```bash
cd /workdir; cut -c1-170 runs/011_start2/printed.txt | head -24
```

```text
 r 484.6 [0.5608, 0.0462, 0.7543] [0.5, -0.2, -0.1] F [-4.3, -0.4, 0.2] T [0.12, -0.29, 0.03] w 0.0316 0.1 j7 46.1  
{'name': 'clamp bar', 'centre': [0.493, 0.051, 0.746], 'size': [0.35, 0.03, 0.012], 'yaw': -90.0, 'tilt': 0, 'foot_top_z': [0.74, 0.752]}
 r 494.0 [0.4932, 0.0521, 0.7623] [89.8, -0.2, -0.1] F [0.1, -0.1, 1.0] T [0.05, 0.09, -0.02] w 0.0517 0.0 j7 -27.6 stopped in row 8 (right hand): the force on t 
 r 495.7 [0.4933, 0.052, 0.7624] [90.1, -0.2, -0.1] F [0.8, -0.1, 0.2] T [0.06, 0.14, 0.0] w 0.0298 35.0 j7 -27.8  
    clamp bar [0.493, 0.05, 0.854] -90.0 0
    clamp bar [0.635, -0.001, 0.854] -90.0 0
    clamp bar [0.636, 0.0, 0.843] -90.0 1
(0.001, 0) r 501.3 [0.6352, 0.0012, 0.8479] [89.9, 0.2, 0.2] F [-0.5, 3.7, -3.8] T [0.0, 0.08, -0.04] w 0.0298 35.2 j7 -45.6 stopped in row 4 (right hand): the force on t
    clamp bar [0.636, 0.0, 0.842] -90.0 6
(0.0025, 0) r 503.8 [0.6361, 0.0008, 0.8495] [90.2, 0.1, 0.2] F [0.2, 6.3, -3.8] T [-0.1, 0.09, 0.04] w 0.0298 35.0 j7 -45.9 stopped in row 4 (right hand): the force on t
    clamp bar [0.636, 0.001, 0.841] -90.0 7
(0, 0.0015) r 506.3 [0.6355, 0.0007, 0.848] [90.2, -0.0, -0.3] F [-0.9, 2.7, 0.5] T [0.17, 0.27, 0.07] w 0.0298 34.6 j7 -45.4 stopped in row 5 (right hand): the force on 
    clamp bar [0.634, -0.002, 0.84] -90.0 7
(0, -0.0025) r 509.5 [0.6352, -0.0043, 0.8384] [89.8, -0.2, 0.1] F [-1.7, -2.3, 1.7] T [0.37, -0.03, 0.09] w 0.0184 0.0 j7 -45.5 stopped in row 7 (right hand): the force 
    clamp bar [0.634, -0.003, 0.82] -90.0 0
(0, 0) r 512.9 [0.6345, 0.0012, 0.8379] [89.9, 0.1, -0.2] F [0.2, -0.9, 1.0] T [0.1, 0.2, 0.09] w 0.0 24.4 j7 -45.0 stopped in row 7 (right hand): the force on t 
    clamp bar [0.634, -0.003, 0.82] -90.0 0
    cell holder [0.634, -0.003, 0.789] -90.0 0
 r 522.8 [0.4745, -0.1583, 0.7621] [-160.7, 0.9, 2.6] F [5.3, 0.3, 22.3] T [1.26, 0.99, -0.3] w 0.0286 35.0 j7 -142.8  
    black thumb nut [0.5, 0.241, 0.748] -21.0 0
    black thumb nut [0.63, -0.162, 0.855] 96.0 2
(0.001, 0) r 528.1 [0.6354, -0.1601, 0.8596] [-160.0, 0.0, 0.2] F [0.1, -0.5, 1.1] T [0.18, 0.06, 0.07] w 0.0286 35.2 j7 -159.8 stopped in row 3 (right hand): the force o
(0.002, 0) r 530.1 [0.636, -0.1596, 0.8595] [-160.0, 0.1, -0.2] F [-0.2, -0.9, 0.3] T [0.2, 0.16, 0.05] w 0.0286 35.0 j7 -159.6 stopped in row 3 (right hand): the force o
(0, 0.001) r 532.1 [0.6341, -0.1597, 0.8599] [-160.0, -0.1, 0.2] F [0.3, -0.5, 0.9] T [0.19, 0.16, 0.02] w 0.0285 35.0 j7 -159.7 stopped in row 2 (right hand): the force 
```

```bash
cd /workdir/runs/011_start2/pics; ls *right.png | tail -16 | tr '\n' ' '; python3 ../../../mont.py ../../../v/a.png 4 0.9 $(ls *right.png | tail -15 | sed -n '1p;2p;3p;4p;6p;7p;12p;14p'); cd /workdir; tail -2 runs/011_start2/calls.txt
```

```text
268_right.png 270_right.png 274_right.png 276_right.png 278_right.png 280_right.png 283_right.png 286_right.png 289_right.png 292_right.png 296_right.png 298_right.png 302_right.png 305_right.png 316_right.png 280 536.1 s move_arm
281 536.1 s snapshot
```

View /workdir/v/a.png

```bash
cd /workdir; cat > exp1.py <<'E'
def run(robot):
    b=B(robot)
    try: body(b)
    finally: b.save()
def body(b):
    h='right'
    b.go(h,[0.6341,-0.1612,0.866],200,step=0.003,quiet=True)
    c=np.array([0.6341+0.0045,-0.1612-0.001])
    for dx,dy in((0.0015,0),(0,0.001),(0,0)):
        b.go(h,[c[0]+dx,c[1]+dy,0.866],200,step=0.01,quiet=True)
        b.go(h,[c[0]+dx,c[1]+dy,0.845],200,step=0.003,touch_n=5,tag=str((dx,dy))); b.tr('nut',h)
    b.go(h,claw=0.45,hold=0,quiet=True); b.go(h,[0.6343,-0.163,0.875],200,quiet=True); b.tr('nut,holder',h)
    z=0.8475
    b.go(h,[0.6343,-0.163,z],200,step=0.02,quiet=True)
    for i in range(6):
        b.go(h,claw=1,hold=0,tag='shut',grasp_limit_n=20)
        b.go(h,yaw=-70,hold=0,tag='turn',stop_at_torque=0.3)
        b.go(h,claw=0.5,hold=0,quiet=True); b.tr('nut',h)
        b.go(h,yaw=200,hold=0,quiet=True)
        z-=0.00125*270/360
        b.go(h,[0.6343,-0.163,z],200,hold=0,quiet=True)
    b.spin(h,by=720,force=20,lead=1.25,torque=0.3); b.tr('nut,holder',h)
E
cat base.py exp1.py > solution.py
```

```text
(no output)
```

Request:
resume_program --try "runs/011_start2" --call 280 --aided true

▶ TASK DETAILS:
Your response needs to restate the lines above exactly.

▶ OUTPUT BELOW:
```bash
cd /workdir; cut -c1-170 runs/011_start2/printed.txt | head -24
```

```text
 r 484.6 [0.5608, 0.0462, 0.7543] [0.5, -0.2, -0.1] F [-4.3, -0.4, 0.2] T [0.12, -0.29, 0.03] w 0.0316 0.1 j7 46.1  
{'name': 'clamp bar', 'centre': [0.493, 0.051, 0.746], 'size': [0.35, 0.03, 0.012], 'yaw': -90.0, 'tilt': 0, 'foot_top_z': [0.74, 0.752]}
 r 494.0 [0.4932, 0.0521, 0.7623] [89.8, -0.2, -0.1] F [0.1, -0.1, 1.0] T [0.05, 0.09, -0.02] w 0.0517 0.0 j7 -27.6 stopped in row 8 (right hand): the force on t 
 r 495.7 [0.4933, 0.052, 0.7624] [90.1, -0.2, -0.1] F [0.8, -0.1, 0.2] T [0.06, 0.14, 0.0] w 0.0298 35.0 j7 -27.8  
    clamp bar [0.493, 0.05, 0.854] -90.0 0
    clamp bar [0.635, -0.001, 0.854] -90.0 0
    clamp bar [0.636, 0.0, 0.843] -90.0 1
(0.001, 0) r 501.3 [0.6352, 0.0012, 0.8479] [89.9, 0.2, 0.2] F [-0.5, 3.7, -3.8] T [0.0, 0.08, -0.04] w 0.0298 35.2 j7 -45.6 stopped in row 4 (right hand): the force on t
    clamp bar [0.636, 0.0, 0.842] -90.0 6
(0.0025, 0) r 503.8 [0.6361, 0.0008, 0.8495] [90.2, 0.1, 0.2] F [0.2, 6.3, -3.8] T [-0.1, 0.09, 0.04] w 0.0298 35.0 j7 -45.9 stopped in row 4 (right hand): the force on t
    clamp bar [0.636, 0.001, 0.841] -90.0 7
(0, 0.0015) r 506.3 [0.6355, 0.0007, 0.848] [90.2, -0.0, -0.3] F [-0.9, 2.7, 0.5] T [0.17, 0.27, 0.07] w 0.0298 34.6 j7 -45.4 stopped in row 5 (right hand): the force on 
    clamp bar [0.634, -0.002, 0.84] -90.0 7
(0, -0.0025) r 509.5 [0.6352, -0.0043, 0.8384] [89.8, -0.2, 0.1] F [-1.7, -2.3, 1.7] T [0.37, -0.03, 0.09] w 0.0184 0.0 j7 -45.5 stopped in row 7 (right hand): the force 
    clamp bar [0.634, -0.003, 0.82] -90.0 0
(0, 0) r 512.9 [0.6345, 0.0012, 0.8379] [89.9, 0.1, -0.2] F [0.2, -0.9, 1.0] T [0.1, 0.2, 0.09] w 0.0 24.4 j7 -45.0 stopped in row 7 (right hand): the force on t 
    clamp bar [0.634, -0.003, 0.82] -90.0 0
    cell holder [0.634, -0.003, 0.789] -90.0 0
 r 522.8 [0.4745, -0.1583, 0.7621] [-160.7, 0.9, 2.6] F [5.3, 0.3, 22.3] T [1.26, 0.99, -0.3] w 0.0286 35.0 j7 -142.8  
    black thumb nut [0.5, 0.241, 0.748] -21.0 0
    black thumb nut [0.63, -0.162, 0.855] 96.0 2
(0.001, 0) r 528.1 [0.6354, -0.1601, 0.8596] [-160.0, 0.0, 0.2] F [0.1, -0.5, 1.1] T [0.18, 0.06, 0.07] w 0.0286 35.2 j7 -159.8 stopped in row 3 (right hand): the force o
(0.002, 0) r 530.1 [0.636, -0.1596, 0.8595] [-160.0, 0.1, -0.2] F [-0.2, -0.9, 0.3] T [0.2, 0.16, 0.05] w 0.0286 35.0 j7 -159.6 stopped in row 3 (right hand): the force o
(0, 0.001) r 532.1 [0.6341, -0.1597, 0.8599] [-160.0, -0.1, 0.2] F [0.3, -0.5, 0.9] T [0.19, 0.16, 0.02] w 0.0285 35.0 j7 -159.7 stopped in row 2 (right hand): the force 
```

```bash
cd /workdir/runs/011_start2/pics; ls *right.png | tail -16 | tr '\n' ' '; python3 ../../../mont.py ../../../v/a.png 4 0.9 $(ls *right.png | tail -15 | sed -n '1p;2p;3p;4p;6p;7p;12p;14p'); cd /workdir; tail -2 runs/011_start2/calls.txt
```

```text
268_right.png 270_right.png 274_right.png 276_right.png 278_right.png 280_right.png 283_right.png 286_right.png 289_right.png 292_right.png 296_right.png 298_right.png 302_right.png 305_right.png 316_right.png 280 536.1 s move_arm
281 536.1 s snapshot
```

View /workdir/v/a.png

```bash
cd /workdir; cat > exp1.py <<'E'
def run(robot):
    b=B(robot)
    try: body(b)
    finally: b.save()
def body(b):
    h='right'
    b.go(h,[0.6341,-0.1612,0.866],200,step=0.003,quiet=True)
    c=np.array([0.6341+0.0045,-0.1612-0.001])
    for dx,dy in((0.0015,0),(0,0.001),(0,0)):
        b.go(h,[c[0]+dx,c[1]+dy,0.866],200,step=0.01,quiet=True)
        b.go(h,[c[0]+dx,c[1]+dy,0.845],200,step=0.003,touch_n=5,tag=str((dx,dy))); b.tr('nut',h)
    b.go(h,claw=0.45,hold=0,quiet=True); b.go(h,[0.6343,-0.163,0.875],200,quiet=True); b.tr('nut,holder',h)
    z=0.8475
    b.go(h,[0.6343,-0.163,z],200,step=0.02,quiet=True)
    for i in range(6):
        b.go(h,claw=1,hold=0,tag='shut',grasp_limit_n=20)
        b.go(h,yaw=-70,hold=0,tag='turn',stop_at_torque=0.3)
        b.go(h,claw=0.5,hold=0,quiet=True); b.tr('nut',h)
        b.go(h,yaw=200,hold=0,quiet=True)
        z-=0.00125*270/360
        b.go(h,[0.6343,-0.163,z],200,hold=0,quiet=True)
    b.spin(h,by=720,force=20,lead=1.25,torque=0.3); b.tr('nut,holder',h)
E
cat base.py exp1.py > solution.py
```

```text
(no output)
```

Request:
resume_program --try "runs/011_start2" --call 280 --aided true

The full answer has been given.